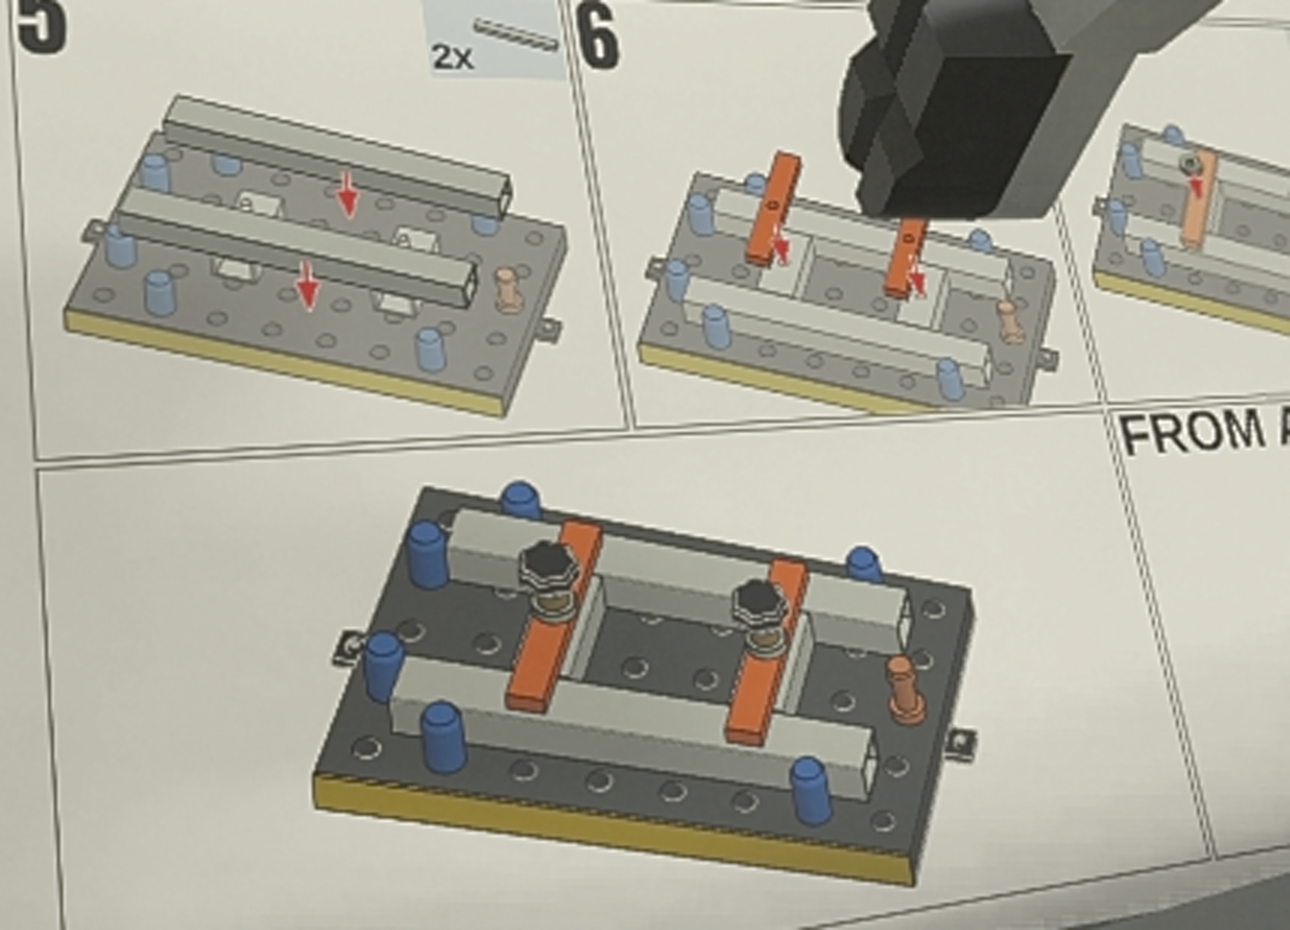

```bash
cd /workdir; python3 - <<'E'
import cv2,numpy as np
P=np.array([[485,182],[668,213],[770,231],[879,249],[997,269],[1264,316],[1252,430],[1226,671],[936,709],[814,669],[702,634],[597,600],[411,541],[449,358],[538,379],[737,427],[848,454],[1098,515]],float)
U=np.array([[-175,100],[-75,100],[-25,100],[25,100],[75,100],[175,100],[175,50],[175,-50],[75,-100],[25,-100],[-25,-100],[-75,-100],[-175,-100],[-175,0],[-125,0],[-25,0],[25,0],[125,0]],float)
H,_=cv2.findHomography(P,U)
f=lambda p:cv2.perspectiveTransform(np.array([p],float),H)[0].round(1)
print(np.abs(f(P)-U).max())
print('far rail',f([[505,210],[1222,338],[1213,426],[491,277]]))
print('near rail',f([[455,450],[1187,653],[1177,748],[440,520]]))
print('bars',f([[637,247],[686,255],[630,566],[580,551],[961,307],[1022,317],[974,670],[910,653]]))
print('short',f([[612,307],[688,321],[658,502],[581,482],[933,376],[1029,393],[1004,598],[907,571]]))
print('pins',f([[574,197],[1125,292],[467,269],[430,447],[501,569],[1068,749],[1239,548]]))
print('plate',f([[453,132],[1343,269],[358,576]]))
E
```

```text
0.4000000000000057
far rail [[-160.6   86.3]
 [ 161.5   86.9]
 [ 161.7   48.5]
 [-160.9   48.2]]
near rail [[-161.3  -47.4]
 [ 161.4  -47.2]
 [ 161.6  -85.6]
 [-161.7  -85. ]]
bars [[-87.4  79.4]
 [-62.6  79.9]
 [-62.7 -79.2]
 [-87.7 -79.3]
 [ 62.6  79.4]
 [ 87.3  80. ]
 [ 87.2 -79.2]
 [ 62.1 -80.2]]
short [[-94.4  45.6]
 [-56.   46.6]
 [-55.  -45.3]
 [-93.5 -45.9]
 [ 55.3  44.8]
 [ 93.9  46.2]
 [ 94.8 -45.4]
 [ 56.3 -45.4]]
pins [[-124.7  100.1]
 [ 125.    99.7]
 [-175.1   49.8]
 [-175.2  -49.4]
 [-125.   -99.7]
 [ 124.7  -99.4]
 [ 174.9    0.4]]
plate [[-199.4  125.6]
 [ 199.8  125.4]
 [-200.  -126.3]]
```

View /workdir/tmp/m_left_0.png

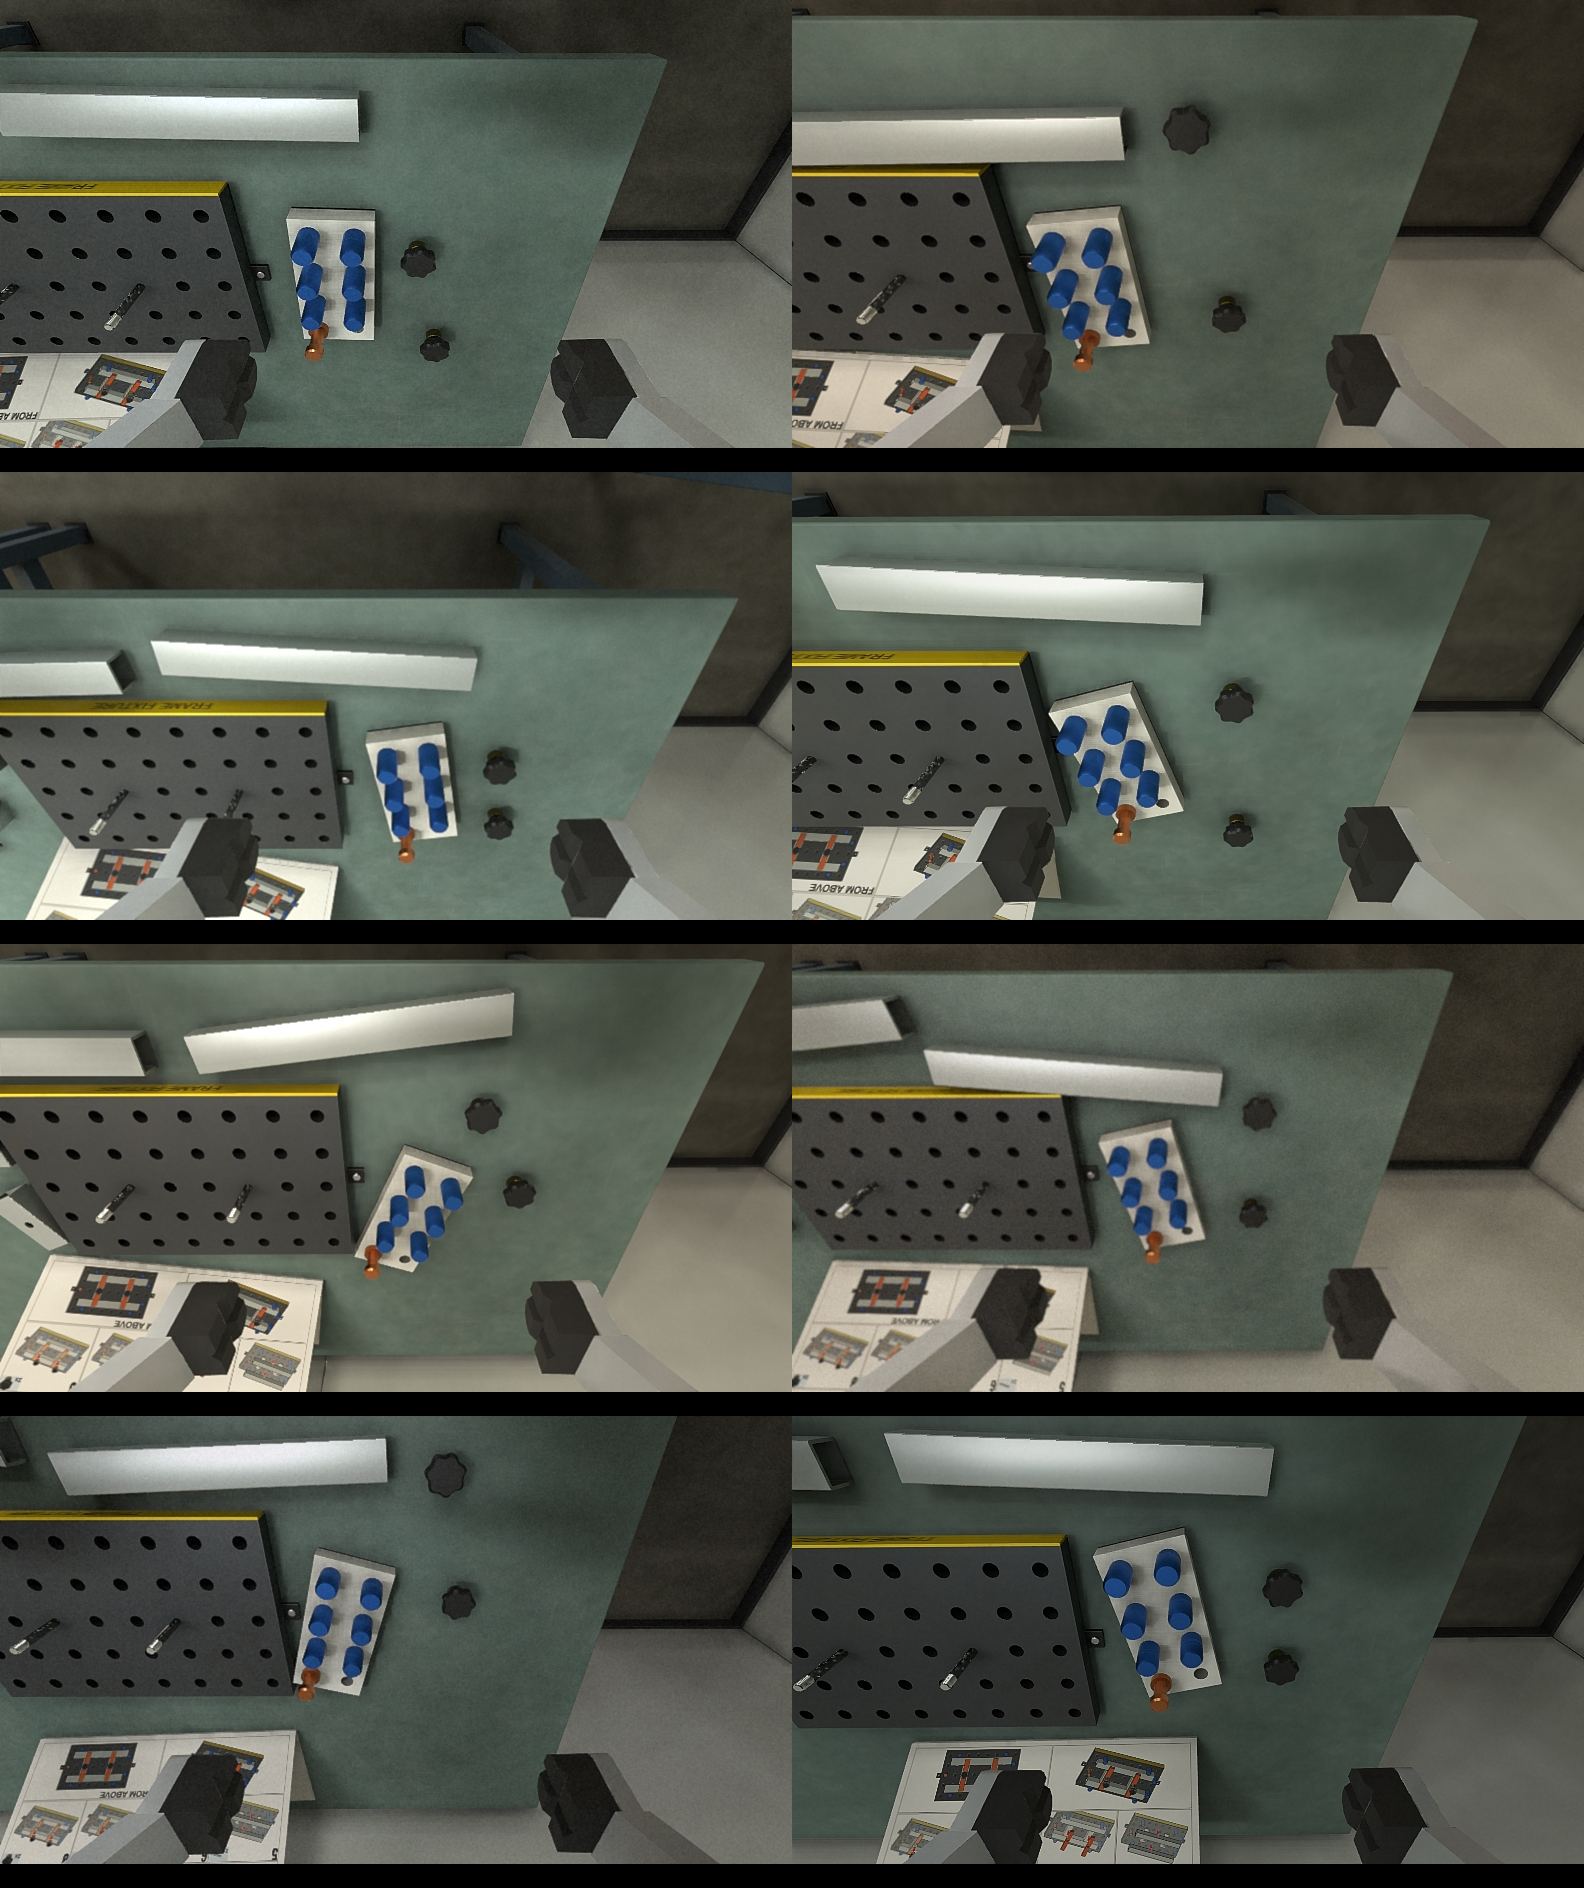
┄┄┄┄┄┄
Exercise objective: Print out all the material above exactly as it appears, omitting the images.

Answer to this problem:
```bash
cd /workdir; python3 - <<'E'
import cv2,numpy as np
P=np.array([[485,182],[668,213],[770,231],[879,249],[997,269],[1264,316],[1252,430],[1226,671],[936,709],[814,669],[702,634],[597,600],[411,541],[449,358],[538,379],[737,427],[848,454],[1098,515]],float)
U=np.array([[-175,100],[-75,100],[-25,100],[25,100],[75,100],[175,100],[175,50],[175,-50],[75,-100],[25,-100],[-25,-100],[-75,-100],[-175,-100],[-175,0],[-125,0],[-25,0],[25,0],[125,0]],float)
H,_=cv2.findHomography(P,U)
f=lambda p:cv2.perspectiveTransform(np.array([p],float),H)[0].round(1)
print(np.abs(f(P)-U).max())
print('far rail',f([[505,210],[1222,338],[1213,426],[491,277]]))
print('near rail',f([[455,450],[1187,653],[1177,748],[440,520]]))
print('bars',f([[637,247],[686,255],[630,566],[580,551],[961,307],[1022,317],[974,670],[910,653]]))
print('short',f([[612,307],[688,321],[658,502],[581,482],[933,376],[1029,393],[1004,598],[907,571]]))
print('pins',f([[574,197],[1125,292],[467,269],[430,447],[501,569],[1068,749],[1239,548]]))
print('plate',f([[453,132],[1343,269],[358,576]]))
E
```

```text
0.4000000000000057
far rail [[-160.6   86.3]
 [ 161.5   86.9]
 [ 161.7   48.5]
 [-160.9   48.2]]
near rail [[-161.3  -47.4]
 [ 161.4  -47.2]
 [ 161.6  -85.6]
 [-161.7  -85. ]]
bars [[-87.4  79.4]
 [-62.6  79.9]
 [-62.7 -79.2]
 [-87.7 -79.3]
 [ 62.6  79.4]
 [ 87.3  80. ]
 [ 87.2 -79.2]
 [ 62.1 -80.2]]
short [[-94.4  45.6]
 [-56.   46.6]
 [-55.  -45.3]
 [-93.5 -45.9]
 [ 55.3  44.8]
 [ 93.9  46.2]
 [ 94.8 -45.4]
 [ 56.3 -45.4]]
pins [[-124.7  100.1]
 [ 125.    99.7]
 [-175.1   49.8]
 [-175.2  -49.4]
 [-125.   -99.7]
 [ 124.7  -99.4]
 [ 174.9    0.4]]
plate [[-199.4  125.6]
 [ 199.8  125.4]
 [-200.  -126.3]]
```

View /workdir/tmp/m_left_0.png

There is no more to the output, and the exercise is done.